Josef Verständig, geboren 1877, ist 1911 nach Kassel gekommen. Er stammte aus Sieniawa (damals Österreich, heute Polen). Er war verheiratet mit Serka Verständig. Die Eheleute hatten 4 Söhne. Sie sind um 1902 nach Deutschland gekommen und haben danach in Halberstadt und Plauen gewohnt, denn dort sind 3 ihrer Söhne geboren. Kurz nach der Ankunft in Kassel ist die 35 Jahre alte Ehefrau gestorben und der gleichaltrige Vater war mit den Söhnen allein.
Die vier Kinder Markus JG 1901 - Max Mendel JG 1903 - Hermann JG 1906 - Siegmund JG 1907 sind im jüdischen Waisenhaus in der Gießbergstraße aufgewachsen.
1915 wurde Josef Verständig zum Militär eingezogen und kam nach der Entlassung 1918 wieder nach Kassel.
Um 1920 heiratete er in 2. Ehe Hedwig Wachshändler, geboren am 4. April 1884 in Lublin (damals Russland). Das Ehepaar wohnte zunächst Druselgasse 8 und ab 1929 Kasernenstraße 5.
Zur beruflichen Tätigkeit von Josef Verständig äußert sich Sohn Hermann schriftlich im Entschädigungsverfahren:
„Ich, Hermann Verständig, bin nicht im Elternhaus aufgewachsen. Ich wurde mit meinen Brüdern im israelitischen Waisenhaus in Kassel erzogen, kam im Jahre 1920 nach Düsseldorf in die Lehre und habe meinen Vater nur hin und wieder besucht. . . . Mir ist bekannt, dass mein Vater in Kassel, Druselgasse 8 einen Laden hatte, in dem er ein Manufakturwaren-geschäft betrieb.
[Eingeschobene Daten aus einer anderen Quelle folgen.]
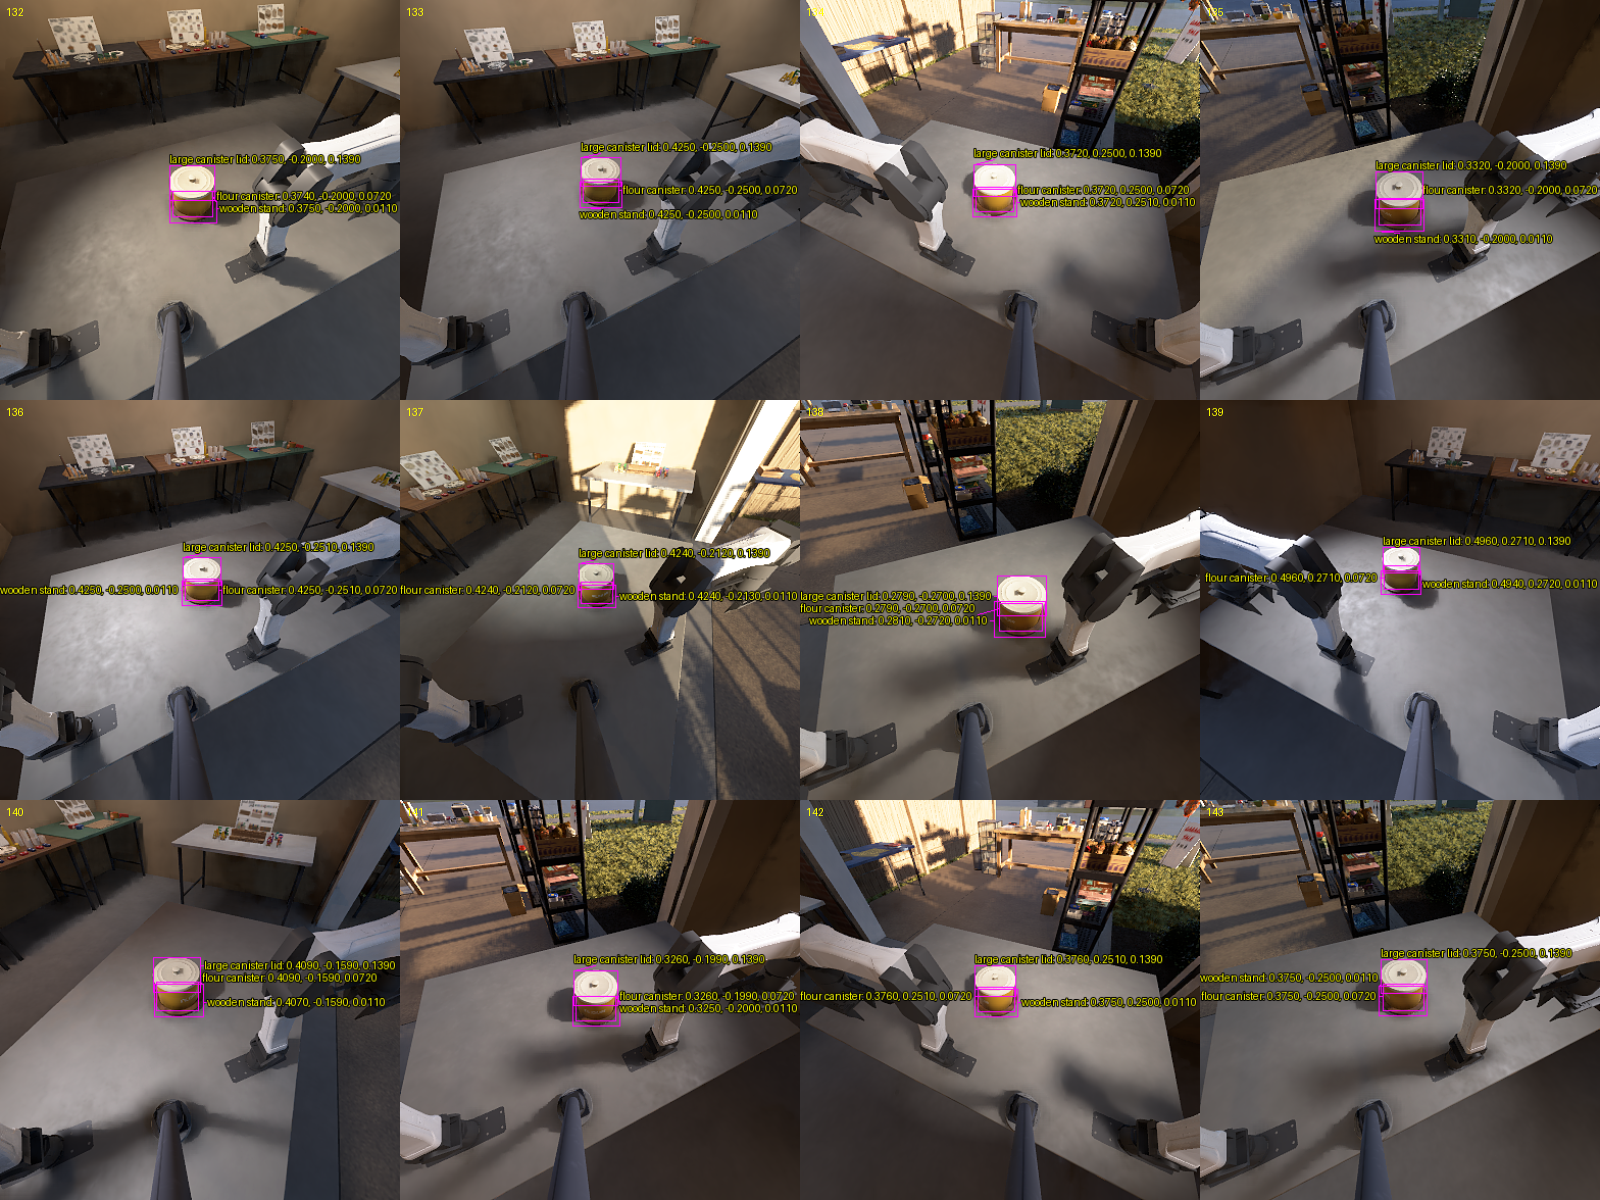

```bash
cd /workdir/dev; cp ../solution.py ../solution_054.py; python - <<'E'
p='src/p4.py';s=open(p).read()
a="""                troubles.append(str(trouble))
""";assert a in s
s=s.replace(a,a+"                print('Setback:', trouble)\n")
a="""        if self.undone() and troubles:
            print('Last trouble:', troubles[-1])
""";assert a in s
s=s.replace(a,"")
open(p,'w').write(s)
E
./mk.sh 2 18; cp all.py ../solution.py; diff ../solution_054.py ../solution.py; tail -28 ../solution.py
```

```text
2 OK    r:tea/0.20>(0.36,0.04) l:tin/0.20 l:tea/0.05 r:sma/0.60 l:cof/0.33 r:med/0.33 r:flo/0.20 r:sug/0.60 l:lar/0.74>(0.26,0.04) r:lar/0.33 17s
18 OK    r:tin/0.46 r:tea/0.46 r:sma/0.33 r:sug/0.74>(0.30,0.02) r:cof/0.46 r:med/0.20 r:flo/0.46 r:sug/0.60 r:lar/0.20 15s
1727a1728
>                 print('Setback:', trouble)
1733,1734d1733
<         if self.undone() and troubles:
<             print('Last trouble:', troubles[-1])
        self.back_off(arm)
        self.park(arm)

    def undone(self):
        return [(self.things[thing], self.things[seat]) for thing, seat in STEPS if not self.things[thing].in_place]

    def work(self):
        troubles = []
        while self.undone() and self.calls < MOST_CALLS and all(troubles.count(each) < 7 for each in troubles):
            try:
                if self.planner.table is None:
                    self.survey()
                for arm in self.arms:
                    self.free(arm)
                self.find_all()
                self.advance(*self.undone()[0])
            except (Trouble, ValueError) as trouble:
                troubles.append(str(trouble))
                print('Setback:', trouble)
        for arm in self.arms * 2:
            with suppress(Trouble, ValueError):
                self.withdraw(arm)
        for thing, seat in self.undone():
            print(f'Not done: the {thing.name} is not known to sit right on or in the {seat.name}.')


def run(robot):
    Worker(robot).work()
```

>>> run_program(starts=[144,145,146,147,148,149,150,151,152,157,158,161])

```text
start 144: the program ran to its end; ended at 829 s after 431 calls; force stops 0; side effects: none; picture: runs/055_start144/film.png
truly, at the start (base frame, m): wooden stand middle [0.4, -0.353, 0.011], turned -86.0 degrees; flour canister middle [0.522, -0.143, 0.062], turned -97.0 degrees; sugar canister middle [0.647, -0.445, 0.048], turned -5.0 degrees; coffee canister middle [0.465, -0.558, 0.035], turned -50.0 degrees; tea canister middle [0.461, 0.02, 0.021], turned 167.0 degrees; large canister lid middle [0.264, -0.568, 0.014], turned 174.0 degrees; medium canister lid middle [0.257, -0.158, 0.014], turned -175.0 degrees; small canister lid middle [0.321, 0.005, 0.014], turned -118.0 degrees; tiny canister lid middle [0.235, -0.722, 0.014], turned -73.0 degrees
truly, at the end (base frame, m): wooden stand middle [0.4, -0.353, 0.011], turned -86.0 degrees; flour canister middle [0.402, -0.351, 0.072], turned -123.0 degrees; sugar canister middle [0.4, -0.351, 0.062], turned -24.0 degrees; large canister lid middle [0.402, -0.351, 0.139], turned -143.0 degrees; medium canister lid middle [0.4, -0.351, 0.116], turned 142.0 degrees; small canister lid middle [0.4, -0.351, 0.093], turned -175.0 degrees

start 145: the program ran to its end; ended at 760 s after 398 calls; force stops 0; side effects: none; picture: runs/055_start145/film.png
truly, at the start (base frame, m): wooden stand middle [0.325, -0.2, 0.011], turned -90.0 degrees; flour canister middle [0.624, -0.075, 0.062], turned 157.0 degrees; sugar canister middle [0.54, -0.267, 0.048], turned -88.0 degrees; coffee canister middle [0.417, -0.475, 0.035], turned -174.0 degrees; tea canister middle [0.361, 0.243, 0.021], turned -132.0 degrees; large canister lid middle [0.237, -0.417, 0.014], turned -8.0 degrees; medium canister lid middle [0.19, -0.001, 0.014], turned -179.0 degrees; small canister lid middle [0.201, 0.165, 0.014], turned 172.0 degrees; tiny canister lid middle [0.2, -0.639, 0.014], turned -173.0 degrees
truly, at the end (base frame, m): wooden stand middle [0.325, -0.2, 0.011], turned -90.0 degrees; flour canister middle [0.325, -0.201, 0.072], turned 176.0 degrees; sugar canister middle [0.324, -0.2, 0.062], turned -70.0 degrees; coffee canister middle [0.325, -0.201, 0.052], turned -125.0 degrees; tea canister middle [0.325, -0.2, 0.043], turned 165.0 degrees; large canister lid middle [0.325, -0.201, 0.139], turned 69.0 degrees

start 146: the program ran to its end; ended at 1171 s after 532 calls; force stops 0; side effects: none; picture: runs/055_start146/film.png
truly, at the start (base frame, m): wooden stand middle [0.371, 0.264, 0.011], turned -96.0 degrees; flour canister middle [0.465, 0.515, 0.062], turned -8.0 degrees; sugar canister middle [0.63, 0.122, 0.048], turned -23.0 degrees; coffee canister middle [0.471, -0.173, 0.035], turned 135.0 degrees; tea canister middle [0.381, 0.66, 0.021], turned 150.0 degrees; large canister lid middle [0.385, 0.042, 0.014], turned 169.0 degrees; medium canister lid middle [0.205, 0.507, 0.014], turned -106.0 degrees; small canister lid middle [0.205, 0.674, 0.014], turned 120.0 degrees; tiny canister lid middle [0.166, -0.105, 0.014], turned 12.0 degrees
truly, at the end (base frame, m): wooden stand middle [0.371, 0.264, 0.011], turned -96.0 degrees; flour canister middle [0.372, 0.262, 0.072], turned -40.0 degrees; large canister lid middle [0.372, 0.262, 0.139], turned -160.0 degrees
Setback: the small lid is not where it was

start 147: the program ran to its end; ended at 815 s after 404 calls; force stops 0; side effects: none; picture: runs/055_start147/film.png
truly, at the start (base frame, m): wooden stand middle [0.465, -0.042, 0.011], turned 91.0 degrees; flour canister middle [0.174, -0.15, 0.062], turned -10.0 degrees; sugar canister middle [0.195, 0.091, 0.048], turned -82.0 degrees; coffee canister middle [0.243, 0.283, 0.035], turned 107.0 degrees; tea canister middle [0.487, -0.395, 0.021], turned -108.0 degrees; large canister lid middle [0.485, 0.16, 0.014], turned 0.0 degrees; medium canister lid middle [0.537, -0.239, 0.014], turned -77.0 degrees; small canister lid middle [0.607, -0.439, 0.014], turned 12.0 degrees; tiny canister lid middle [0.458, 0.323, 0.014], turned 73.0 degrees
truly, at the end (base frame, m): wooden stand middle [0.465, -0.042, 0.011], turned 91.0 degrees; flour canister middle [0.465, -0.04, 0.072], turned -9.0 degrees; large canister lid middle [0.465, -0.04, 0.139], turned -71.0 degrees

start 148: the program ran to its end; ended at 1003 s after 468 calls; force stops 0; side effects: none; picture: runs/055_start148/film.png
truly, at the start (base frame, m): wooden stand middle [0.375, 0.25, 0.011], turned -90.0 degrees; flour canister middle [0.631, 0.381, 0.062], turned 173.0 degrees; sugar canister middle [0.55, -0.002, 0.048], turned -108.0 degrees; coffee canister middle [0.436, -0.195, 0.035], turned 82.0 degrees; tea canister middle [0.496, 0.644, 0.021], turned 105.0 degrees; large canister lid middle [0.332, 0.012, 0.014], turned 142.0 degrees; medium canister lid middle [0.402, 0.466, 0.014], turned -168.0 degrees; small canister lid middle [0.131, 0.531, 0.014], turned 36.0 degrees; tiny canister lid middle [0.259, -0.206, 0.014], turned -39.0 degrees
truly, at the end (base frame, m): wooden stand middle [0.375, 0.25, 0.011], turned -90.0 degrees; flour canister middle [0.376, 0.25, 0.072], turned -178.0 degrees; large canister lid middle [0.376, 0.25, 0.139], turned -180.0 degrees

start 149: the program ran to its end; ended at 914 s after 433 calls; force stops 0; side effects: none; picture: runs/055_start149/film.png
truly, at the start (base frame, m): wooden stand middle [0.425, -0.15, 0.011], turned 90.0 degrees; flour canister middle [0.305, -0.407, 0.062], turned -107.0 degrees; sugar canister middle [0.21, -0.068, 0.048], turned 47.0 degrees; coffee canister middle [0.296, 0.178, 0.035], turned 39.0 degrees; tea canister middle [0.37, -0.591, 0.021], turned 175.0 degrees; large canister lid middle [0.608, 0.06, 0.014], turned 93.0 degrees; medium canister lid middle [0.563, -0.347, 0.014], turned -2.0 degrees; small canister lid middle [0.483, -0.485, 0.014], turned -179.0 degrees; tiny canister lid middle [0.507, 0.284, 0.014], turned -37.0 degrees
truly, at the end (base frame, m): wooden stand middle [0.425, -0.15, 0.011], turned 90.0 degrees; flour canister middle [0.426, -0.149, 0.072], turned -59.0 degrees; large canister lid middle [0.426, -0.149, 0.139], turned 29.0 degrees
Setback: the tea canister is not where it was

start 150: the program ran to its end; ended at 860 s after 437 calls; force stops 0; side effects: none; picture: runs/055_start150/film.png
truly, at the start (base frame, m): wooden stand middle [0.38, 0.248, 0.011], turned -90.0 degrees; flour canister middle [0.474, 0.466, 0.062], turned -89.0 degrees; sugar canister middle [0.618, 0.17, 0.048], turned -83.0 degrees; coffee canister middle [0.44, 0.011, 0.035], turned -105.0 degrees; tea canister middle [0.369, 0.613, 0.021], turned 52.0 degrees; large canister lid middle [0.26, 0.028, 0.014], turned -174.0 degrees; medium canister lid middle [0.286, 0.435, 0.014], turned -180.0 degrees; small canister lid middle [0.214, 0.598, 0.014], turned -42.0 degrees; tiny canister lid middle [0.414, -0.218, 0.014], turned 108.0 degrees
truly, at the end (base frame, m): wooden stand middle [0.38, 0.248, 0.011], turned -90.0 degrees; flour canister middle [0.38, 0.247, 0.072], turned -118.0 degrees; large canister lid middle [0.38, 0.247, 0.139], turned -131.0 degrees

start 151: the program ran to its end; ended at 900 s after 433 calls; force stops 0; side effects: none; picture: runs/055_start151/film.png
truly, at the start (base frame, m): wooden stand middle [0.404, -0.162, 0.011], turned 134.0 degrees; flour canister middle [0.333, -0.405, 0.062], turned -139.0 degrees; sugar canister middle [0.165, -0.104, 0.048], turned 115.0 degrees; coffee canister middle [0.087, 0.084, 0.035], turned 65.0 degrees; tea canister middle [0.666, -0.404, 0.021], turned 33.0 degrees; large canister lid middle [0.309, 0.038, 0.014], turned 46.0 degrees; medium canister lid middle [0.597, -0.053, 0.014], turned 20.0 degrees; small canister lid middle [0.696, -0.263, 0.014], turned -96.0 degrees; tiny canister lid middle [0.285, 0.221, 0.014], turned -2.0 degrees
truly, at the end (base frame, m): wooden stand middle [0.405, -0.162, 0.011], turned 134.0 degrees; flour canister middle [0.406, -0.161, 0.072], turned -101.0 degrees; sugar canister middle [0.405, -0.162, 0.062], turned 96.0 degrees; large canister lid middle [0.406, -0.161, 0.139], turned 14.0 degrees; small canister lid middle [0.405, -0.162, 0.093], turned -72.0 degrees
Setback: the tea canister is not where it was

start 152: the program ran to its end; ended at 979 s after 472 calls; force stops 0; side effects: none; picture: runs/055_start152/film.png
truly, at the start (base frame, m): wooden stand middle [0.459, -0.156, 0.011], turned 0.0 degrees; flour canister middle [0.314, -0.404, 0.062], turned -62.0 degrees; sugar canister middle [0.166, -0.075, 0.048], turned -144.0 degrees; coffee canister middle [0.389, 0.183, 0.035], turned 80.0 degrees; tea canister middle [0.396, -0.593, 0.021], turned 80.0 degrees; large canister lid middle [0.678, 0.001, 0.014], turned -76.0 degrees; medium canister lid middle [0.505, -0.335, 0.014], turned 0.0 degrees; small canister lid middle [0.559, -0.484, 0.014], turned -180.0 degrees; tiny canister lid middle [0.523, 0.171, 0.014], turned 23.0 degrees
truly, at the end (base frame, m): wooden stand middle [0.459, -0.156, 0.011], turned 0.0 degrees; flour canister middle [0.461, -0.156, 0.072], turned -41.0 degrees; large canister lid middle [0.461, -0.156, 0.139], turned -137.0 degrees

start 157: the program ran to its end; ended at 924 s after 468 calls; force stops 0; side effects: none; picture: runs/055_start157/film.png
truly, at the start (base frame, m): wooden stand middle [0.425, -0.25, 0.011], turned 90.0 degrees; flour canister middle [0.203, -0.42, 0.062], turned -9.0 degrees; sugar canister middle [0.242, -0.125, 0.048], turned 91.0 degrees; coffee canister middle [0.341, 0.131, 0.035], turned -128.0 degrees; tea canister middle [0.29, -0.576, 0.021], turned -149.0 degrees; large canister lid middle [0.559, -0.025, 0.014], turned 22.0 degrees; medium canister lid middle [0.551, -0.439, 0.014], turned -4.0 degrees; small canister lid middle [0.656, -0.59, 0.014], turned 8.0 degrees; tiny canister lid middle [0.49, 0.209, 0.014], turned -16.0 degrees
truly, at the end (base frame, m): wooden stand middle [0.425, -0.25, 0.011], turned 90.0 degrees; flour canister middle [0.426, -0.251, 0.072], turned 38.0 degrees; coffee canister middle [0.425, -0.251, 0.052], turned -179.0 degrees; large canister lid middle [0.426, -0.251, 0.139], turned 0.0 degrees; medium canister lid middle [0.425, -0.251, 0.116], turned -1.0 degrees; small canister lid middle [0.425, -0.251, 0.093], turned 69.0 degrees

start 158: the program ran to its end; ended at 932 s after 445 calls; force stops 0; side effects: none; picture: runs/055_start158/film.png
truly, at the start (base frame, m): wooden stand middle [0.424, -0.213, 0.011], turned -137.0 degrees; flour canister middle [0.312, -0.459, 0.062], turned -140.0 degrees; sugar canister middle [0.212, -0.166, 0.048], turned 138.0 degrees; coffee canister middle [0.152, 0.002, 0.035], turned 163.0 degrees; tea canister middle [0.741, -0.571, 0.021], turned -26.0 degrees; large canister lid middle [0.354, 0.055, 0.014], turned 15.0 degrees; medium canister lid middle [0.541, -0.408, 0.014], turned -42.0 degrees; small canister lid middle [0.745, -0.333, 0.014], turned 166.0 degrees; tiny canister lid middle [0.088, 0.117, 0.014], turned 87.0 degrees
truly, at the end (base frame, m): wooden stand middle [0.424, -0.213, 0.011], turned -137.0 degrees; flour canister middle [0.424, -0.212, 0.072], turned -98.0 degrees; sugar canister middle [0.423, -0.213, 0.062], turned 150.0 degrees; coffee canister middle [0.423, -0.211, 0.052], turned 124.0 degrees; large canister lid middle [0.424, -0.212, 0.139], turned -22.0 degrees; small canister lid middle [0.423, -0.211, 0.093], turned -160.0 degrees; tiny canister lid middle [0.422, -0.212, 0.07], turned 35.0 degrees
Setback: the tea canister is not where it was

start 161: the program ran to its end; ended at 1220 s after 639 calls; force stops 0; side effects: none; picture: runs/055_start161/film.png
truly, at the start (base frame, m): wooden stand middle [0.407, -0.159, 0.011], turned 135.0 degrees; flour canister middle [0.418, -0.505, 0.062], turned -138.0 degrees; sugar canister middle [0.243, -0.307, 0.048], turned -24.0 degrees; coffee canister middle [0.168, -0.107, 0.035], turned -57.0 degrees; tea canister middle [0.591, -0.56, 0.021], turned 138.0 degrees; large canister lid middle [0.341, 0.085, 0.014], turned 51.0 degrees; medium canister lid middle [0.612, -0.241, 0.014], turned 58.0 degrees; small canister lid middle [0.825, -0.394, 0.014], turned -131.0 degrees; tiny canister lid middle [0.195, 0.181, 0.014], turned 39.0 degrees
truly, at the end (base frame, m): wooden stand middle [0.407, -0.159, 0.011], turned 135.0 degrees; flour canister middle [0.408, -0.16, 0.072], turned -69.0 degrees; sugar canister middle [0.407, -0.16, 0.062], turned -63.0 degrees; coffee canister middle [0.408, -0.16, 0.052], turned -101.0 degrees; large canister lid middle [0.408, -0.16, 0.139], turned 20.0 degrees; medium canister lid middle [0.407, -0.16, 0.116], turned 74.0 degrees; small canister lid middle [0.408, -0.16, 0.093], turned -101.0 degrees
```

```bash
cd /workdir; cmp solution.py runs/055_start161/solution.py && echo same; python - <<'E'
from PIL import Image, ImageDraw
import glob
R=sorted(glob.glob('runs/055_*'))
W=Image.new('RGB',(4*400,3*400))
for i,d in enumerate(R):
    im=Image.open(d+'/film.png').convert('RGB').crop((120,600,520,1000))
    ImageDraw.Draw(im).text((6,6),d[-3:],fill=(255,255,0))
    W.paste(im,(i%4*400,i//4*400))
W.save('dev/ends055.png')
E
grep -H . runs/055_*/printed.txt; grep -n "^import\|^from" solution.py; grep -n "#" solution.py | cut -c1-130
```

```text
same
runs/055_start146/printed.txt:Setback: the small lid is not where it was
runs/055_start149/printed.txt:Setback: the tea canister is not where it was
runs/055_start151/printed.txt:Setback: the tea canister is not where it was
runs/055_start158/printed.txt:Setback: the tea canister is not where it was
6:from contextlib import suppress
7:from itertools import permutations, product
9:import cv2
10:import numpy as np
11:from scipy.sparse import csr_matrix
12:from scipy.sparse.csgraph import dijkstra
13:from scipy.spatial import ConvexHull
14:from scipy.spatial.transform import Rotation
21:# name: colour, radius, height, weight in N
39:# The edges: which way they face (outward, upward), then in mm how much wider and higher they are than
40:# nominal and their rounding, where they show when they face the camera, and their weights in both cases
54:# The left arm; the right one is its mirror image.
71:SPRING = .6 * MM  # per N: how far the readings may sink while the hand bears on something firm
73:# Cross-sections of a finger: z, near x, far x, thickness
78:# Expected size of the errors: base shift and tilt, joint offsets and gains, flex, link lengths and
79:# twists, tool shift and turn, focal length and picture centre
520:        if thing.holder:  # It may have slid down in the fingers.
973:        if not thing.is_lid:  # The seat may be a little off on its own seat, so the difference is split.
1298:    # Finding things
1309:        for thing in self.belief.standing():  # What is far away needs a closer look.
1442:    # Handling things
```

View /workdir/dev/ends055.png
Er verkaufte Stoffe an Einzelhandelskunden, hauptsächlich Kleiderstoffe. Im Geschäft hatte mein Vater einen Angestellten. Dieser Angestellte war mein Bruder Markus Verständig. Markus reiste auch fuer meinen Vater in der Umgebung von Kassel und verkaufte Textilwaren. In demselben Haus hatte mein Vater eine Drei- oder Vier-Zimmer-Wohnung. Ich selbst bin ein Kind aus erster Ehe meines Vaters. . . . .“
In der Druselgasse sind am 30.8.1922 Sohn Leo und am 16.8.1924 Tochter Erna zur Welt gekommen. Die Kinder sind dann zusammen mit den Eltern in den 3. Stock der Kasernenstraße 5 umgezogen. Die Kasernenstraße verlief parallel zur Unteren Königsstraße vom Martinsplatz zum Pferdemarkt. Sie ist, wie das gesamte sehr enge Wohnquartier im Weltkrieg II untergegangen und beim Wiederaufbau weggefallen. Zeitzeugin Helga Klöker hat als Kind mit ihren Eltern auf derselben Etage gewohnt und den Anstoß zu den Stolpersteinen gegeben.
Ende Oktober 1938 wiesen die deutschen Behörden rund 17.000 Juden mit polnischer Staatsangehörigkeit aus dem Reichsgebiet aus. In einer Nacht- und Nebelaktion, die ihnen keine Zeit ließ, Hab und Gut einzupacken. Nur eine Tasche durften sie vollstopfen und zehn Reichsmark mitnehmen. Dann ging es zu Sammelstellen – und mit dem Zug an die polnische Grenze. Alle Betroffenen hatte eine Gemeinsamkeit: Sie lebten zwar zumeist seit vielen Jahren in Deutschland oder waren hier sogar geboren – aber sie waren nicht im Besitz der deutschen Staatangehörigkeit. Sie waren Polen, und das wurde ihnen zum Verhängnis. Die „Polenaktion“ war die erste Massenausweisung von Juden und ein Vorspiel zu den Deportationen in die Vernichtungslager.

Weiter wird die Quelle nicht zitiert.